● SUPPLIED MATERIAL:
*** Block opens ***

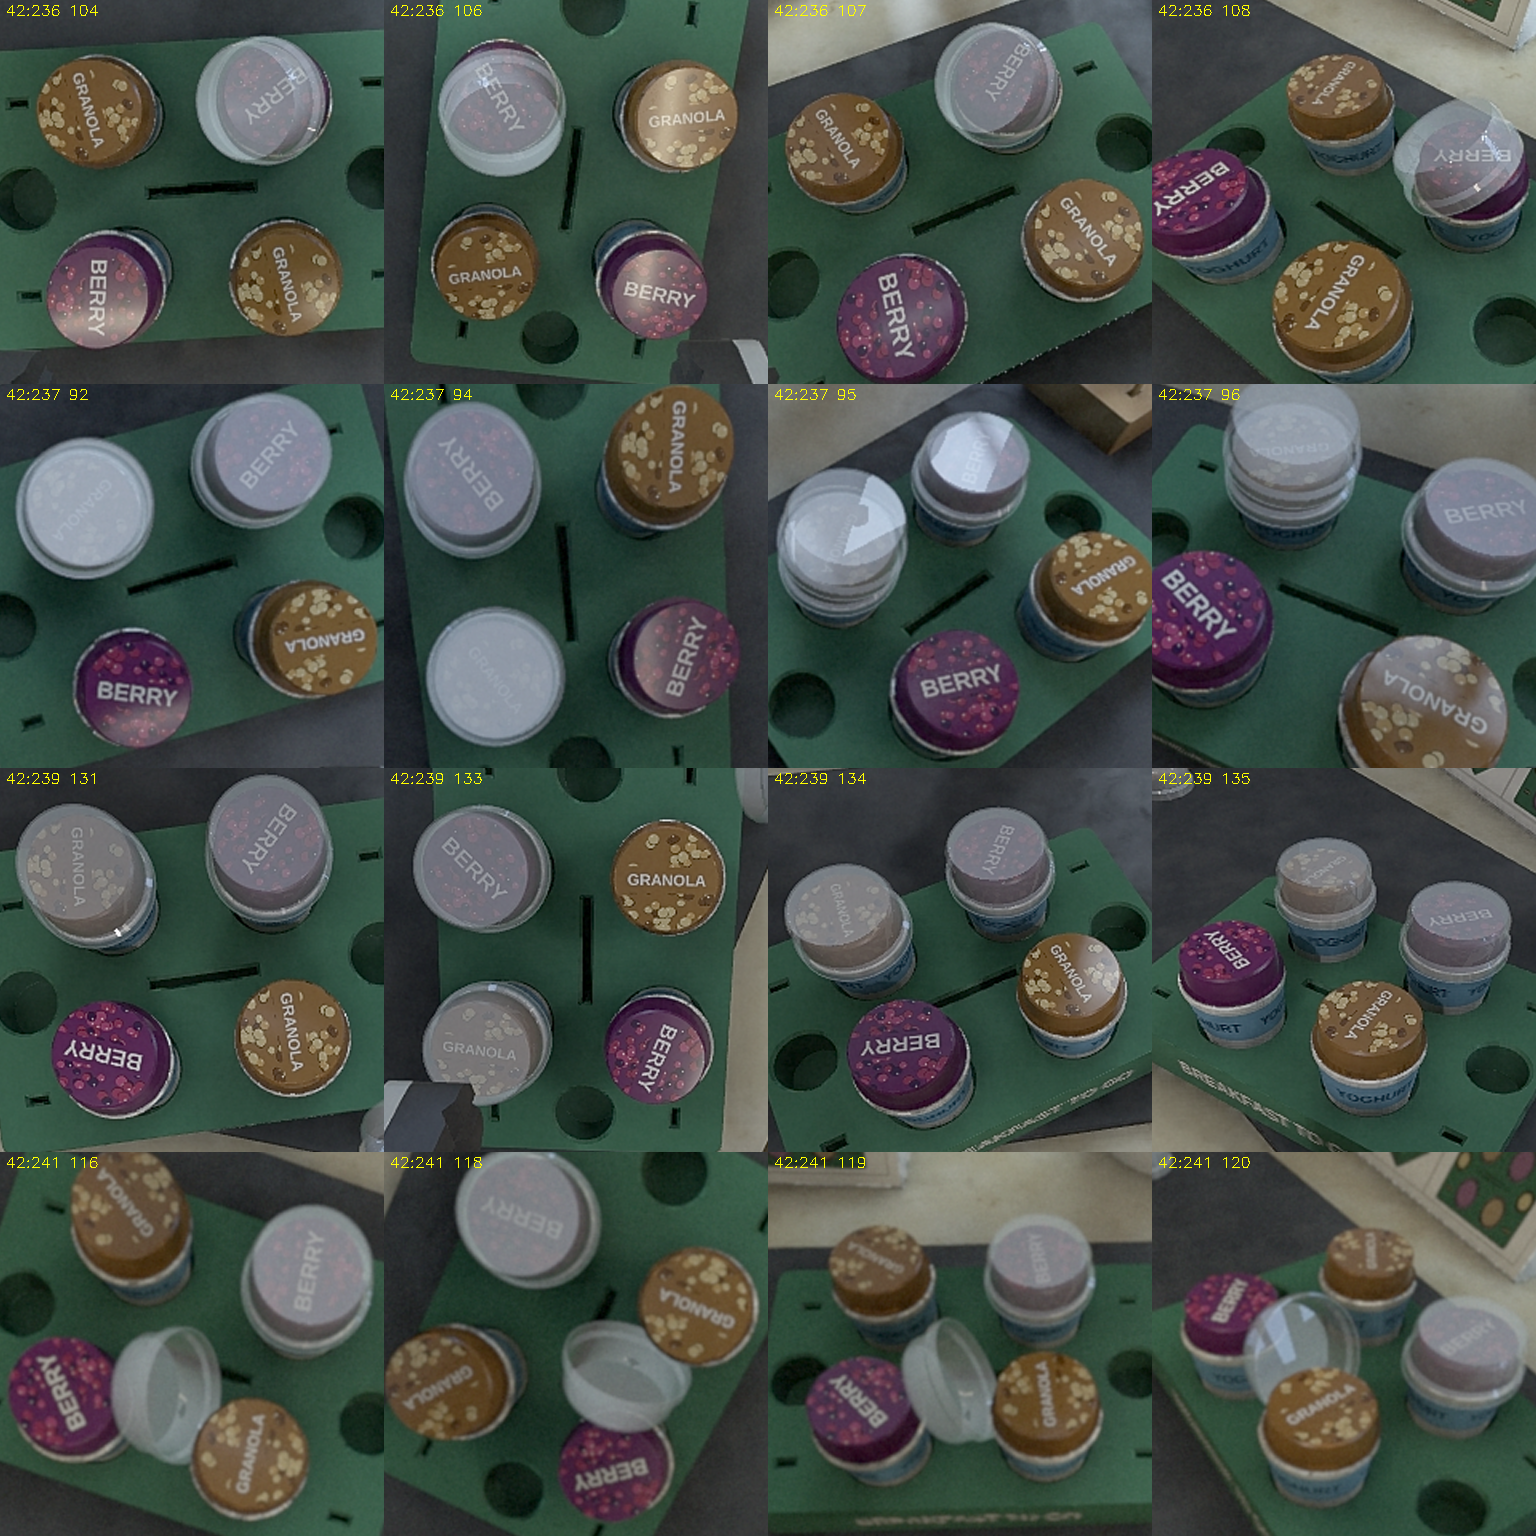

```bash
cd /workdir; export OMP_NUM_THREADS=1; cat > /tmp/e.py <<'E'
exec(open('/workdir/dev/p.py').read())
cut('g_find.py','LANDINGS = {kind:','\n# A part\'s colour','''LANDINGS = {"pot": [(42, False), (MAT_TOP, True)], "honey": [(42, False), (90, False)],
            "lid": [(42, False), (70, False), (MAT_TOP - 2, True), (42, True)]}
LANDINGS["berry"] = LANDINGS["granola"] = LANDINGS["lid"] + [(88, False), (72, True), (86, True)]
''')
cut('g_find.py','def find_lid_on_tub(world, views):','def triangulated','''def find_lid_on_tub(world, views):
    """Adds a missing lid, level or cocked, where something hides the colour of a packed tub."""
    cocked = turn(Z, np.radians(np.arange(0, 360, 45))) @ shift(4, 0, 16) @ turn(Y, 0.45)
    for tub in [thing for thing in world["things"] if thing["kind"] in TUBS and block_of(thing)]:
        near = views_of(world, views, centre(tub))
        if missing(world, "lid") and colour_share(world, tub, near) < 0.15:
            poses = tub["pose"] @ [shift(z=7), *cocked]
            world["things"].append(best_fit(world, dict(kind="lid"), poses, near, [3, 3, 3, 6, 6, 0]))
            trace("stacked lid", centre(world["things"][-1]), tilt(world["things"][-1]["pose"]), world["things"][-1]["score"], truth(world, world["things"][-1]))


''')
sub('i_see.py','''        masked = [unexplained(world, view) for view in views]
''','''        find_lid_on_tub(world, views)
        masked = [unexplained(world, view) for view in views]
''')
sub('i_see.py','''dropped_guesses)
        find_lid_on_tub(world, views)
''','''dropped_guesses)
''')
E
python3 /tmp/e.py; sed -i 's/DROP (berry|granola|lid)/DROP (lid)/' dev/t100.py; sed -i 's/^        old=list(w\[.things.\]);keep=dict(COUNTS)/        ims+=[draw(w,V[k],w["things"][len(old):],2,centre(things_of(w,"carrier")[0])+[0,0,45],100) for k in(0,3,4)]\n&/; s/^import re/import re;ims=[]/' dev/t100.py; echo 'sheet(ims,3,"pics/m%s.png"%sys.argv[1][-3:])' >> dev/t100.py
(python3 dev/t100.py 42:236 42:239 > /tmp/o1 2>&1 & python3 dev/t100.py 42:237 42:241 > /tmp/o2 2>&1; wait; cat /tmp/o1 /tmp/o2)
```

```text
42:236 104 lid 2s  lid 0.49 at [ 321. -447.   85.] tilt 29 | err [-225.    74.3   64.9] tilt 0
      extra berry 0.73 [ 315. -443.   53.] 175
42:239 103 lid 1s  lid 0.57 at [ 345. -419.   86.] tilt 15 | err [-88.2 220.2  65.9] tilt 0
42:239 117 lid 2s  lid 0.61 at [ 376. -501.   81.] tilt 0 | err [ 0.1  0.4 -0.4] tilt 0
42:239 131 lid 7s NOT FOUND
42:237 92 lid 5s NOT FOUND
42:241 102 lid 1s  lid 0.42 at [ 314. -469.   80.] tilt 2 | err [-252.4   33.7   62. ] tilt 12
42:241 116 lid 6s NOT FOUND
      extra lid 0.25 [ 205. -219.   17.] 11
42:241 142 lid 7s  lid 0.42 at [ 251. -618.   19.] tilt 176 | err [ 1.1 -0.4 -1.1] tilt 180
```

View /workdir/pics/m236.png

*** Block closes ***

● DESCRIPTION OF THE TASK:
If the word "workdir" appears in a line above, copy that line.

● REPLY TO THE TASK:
cd /workdir; export OMP_NUM_THREADS=1; cat > /tmp/e.py <<'E'
exec(open('/workdir/dev/p.py').read())
View /workdir/pics/m236.png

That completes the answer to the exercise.